NY 421 begins at a dead end south of the hamlet of Horseshoe in an isolated part of the town of Piercefield. Here, the highway connects to a pair of dirt roads, one of which leads north alongside Horseshoe Lake to Horseshoe. The two-lane route heads eastward from the trails, following the southern shore of Horseshoe Lake while traversing the deep woods of Adirondack Park. At the southeastern end of the lake, NY 421 turns northeastward, crossing a small stream feeding into the lake before curving back toward the east. For the next 2 mi, the road passes through unabated wilderness as it heads toward the western shoreline of Tupper Lake.

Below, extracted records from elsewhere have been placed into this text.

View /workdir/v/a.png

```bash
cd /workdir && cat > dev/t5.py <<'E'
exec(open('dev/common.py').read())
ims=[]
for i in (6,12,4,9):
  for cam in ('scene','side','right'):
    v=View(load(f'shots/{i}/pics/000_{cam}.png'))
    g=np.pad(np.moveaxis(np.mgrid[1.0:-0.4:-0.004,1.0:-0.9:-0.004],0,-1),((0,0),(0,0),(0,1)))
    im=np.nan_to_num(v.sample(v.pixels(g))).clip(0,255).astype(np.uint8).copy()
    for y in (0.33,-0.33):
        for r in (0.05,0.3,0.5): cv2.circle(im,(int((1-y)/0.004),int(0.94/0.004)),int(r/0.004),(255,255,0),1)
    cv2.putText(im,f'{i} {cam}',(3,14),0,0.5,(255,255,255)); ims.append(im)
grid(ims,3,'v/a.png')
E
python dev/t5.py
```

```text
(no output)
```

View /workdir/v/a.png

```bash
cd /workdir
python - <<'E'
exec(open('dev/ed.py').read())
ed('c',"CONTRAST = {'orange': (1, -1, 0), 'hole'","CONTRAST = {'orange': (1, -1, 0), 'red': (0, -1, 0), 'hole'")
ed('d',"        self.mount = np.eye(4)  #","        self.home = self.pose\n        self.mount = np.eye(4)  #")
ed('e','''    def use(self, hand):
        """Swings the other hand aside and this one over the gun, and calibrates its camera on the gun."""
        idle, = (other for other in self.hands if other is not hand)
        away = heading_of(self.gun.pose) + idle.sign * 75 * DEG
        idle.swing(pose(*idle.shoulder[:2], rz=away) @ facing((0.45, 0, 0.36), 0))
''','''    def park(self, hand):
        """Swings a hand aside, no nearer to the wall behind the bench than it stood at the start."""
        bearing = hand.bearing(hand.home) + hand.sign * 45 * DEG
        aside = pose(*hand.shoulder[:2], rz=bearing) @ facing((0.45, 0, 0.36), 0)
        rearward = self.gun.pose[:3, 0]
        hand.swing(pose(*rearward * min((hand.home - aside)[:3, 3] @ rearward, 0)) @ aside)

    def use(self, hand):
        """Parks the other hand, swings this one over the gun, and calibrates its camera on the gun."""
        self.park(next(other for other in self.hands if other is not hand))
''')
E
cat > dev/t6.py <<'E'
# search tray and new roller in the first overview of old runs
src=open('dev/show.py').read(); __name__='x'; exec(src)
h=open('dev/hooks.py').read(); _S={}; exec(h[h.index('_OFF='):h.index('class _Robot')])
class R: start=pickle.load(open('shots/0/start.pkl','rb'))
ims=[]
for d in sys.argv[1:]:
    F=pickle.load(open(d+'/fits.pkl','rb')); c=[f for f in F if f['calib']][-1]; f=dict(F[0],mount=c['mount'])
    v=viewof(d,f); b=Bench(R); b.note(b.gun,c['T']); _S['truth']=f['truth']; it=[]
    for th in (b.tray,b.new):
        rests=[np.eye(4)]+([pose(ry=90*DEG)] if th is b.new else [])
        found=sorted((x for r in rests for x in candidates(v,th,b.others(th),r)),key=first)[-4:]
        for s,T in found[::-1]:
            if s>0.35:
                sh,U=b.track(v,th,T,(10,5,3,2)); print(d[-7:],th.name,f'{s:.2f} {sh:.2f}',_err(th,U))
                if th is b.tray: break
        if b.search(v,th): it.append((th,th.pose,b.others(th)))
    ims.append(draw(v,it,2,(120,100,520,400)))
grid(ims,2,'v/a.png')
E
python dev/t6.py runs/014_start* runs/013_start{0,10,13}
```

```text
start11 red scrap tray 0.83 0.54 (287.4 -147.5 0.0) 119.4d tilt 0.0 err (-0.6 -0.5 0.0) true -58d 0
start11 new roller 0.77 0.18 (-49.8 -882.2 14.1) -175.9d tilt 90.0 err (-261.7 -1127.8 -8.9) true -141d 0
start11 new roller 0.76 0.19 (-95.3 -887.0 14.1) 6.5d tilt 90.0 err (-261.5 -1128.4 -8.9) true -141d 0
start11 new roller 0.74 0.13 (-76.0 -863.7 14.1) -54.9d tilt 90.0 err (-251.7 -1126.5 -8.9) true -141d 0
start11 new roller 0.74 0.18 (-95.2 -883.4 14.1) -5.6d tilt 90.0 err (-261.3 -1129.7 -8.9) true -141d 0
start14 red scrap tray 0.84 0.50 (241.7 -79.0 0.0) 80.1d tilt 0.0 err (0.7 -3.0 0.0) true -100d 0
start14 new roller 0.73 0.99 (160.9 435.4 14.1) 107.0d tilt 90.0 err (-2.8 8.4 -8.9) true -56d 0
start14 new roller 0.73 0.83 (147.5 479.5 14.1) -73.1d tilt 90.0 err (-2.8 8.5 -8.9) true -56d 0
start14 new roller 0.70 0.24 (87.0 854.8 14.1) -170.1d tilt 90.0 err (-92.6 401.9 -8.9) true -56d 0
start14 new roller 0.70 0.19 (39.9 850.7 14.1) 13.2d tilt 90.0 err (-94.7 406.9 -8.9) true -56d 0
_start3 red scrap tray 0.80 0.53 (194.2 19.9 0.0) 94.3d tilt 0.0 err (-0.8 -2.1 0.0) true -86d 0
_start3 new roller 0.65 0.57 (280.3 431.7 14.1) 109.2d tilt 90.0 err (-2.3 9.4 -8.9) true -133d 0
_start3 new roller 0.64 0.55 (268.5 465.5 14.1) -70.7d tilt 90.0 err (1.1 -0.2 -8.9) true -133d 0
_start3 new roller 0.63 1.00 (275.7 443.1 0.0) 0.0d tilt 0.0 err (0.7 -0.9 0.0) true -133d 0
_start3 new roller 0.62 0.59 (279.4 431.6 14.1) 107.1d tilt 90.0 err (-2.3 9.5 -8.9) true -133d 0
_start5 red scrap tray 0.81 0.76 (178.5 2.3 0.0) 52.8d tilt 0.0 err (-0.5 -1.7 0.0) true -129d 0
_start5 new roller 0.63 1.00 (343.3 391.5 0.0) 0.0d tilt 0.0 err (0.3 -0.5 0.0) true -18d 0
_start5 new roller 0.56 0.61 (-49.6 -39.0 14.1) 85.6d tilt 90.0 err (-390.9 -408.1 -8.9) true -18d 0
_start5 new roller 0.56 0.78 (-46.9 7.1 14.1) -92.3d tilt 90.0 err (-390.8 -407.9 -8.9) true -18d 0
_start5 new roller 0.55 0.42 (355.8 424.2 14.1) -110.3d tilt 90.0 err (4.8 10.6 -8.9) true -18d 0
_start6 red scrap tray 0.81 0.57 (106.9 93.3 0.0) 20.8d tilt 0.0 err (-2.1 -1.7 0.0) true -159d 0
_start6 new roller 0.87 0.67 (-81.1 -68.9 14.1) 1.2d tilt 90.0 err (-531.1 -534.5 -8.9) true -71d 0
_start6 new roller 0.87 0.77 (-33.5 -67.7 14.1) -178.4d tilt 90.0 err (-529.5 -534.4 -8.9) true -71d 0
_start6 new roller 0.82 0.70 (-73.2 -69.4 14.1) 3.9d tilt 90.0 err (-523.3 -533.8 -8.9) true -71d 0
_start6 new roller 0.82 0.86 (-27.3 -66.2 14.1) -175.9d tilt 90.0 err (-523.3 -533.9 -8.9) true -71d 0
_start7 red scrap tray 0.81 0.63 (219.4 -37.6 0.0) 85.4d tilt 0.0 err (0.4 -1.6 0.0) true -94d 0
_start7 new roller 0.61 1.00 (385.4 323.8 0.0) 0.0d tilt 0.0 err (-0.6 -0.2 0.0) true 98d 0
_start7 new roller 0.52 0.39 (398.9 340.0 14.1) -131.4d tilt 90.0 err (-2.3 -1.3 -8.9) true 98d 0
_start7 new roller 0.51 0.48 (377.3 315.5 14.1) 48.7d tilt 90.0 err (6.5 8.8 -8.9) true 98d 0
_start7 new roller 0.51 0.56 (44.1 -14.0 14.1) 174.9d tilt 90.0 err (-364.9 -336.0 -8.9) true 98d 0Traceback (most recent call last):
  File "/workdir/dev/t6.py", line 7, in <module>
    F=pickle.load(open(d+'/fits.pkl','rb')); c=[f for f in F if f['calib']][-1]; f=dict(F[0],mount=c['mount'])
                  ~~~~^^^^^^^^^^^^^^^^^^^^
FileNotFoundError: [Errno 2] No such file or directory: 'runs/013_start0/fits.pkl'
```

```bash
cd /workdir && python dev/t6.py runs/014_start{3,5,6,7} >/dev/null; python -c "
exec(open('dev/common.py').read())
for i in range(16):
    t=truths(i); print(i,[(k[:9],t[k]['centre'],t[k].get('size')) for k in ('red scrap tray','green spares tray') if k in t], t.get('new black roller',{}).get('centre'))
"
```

At Tupper Lake, the route serves a cluster of recreational buildings at its intersection with Warren Point Road, a private drive leading to Warren Point. Here, NY 421 turns southward, running along the lake shore to nearby Paradise Point Road, which leads east to Paradise Point and the lakeside Veterans' Mountain Camp. After Paradise Point Road, the highway follows a winding, southeasterly course along Tupper Lake, passing little more than dense forests while crossing over the Bog River near its mouth. NY 421 follows the lake to its southern tip, where the route ends at an intersection with NY 30 just west of the St. Lawrence-Franklin county line.

==History==
In 1923, the New York State Legislature passed a law authorizing the construction of a highway connecting Route 24 (an unsigned legislative route that is now part of NY 30) to the new Veterans' Mountain Camp, an American Legion camp on Tupper Lake. The work was funded through appropriations defined in the law. The beginning of a state road to the camp came in 1924 when earth movers were brought in by the Harnathy Contracting Company, with construction beginning in early June. The project would include construction of a concrete bridge over the Bog River. However, Hanrathy was unable to finish the job as it went bankrupt, and a second firm, the Spadaccini Realty Construction Corporation of The Bronx was brought into finish the job, which began in June 1925. The bridge over the Bog River was completed on August 29, 1925, and they announced would be opened for traffic within ten days. The route finally opened in 1925, with the Veterans Camp opening on May 15, 1926. This road was extended from modern NY 30 north to a dead end at Warren Point. In the 1930 renumbering of state highways in New York, hundreds of state-maintained highways that did not yet have a designation were assigned one. The Veterans' Mountain Camp highway was designated as NY 421 by the following year.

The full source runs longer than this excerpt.